Голос у кузнеца был громыхающий, железный, будто падала на пол кузнецкая поковка.
– Хоть и выкликал бирюч, а не пойдут кузнецы на Ободранный Ложок. Не пойдут, хлебна муха!
– Повесит тя посадник, – сказал десятник. – И за дело! Не бунтуй против старицы и посадника!
Поп Савва забрал в горсть бороду и сказал задумчиво:
– Повесить, может, и не повесит, а кнута Будимир испробует, это уж и к бабке-ворожее не ходи.
Кузнец промолчал.
Ратных вдруг решительно положил рукуна его плечо.
– Хочу спросить тебя, друг, кое о чем. Можно?

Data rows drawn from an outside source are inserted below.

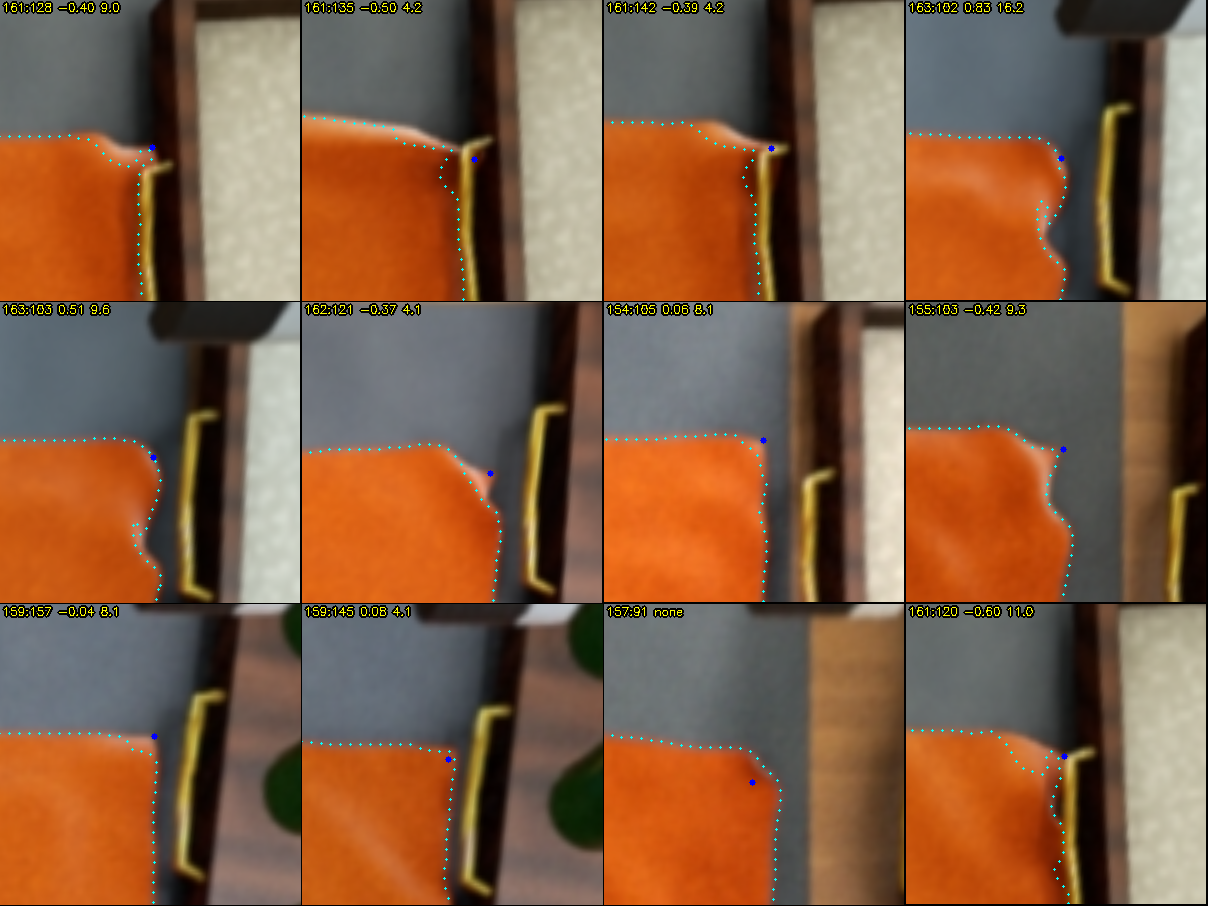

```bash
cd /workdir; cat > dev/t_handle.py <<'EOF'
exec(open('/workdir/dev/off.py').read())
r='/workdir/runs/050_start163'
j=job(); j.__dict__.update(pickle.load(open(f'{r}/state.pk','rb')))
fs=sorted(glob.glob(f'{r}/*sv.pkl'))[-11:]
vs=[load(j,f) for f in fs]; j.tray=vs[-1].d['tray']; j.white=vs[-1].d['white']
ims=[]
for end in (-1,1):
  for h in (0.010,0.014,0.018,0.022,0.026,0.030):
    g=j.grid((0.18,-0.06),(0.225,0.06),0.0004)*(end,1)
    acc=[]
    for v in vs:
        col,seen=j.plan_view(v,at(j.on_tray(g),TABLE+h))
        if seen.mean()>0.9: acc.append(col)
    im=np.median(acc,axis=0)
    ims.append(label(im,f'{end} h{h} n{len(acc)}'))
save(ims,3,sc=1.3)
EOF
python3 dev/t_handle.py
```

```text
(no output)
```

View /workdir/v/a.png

Только, чур, начистоту отвечать.
Кузнец ответил не сразу, посмотрел пытливо на мирского, и понравился ему, видимо, пришелец из мира.
– Можно! – чуть дернул он в улыбке губами. – И начистоту отвечу.
– Ты кузнец, ты и скажи, что это за белое железо? И кому его нужно так много, что целыми посадами гонят людей его добывать?
– Верхним людям нужно. Белым железом они народ на корню губят. А крушец[12] совсем бездельный. Шибко мягкий, а на плавку тугой. Простое черное железо, то полезно людям, а белое совсем без пользы.
– Без пользы, а добывают. Для чего же?
– Тебя надо спросить. К вам, в мир, его отправляют.
– Ты это точно знаешь?
– Народ не без глаз! Таскаем-таскаем в Детинец проклятое белое железо – и как в бездонную бочку сыплем. Куда оно девается? А еще скажи: откуда в Детинце всякая роскошь появляется, невиданная в Ново-Китеже?
– Поганый у тя язык, Будимир! – оборвал кузнеца поп Савва. – Ведь не ведено о белом железе речи вести. То ведомо тебе?
Кузнец недобро улыбнулся, глядя на попа:
– Рожа у тя, поп, будто клюквой натерта. В посадники бы тебе с такой рожей. Ты не хуже посадника народу глотку затыкаешь. Видишь, мирской, как у нас? – развел руки кузнец. – По всему Ново-Китежу о белом железе молвь идет, а приказано молчать. О том молчи, о сем молчи, обо всем молчи. Молча живем.
– И вправду кончайте ваши байки, – недовольно сказал стрелецкий десятник. – Тута Душановы псы, ушники, подкрасться могут. Подслушают – и вам и нам влепят по горбу!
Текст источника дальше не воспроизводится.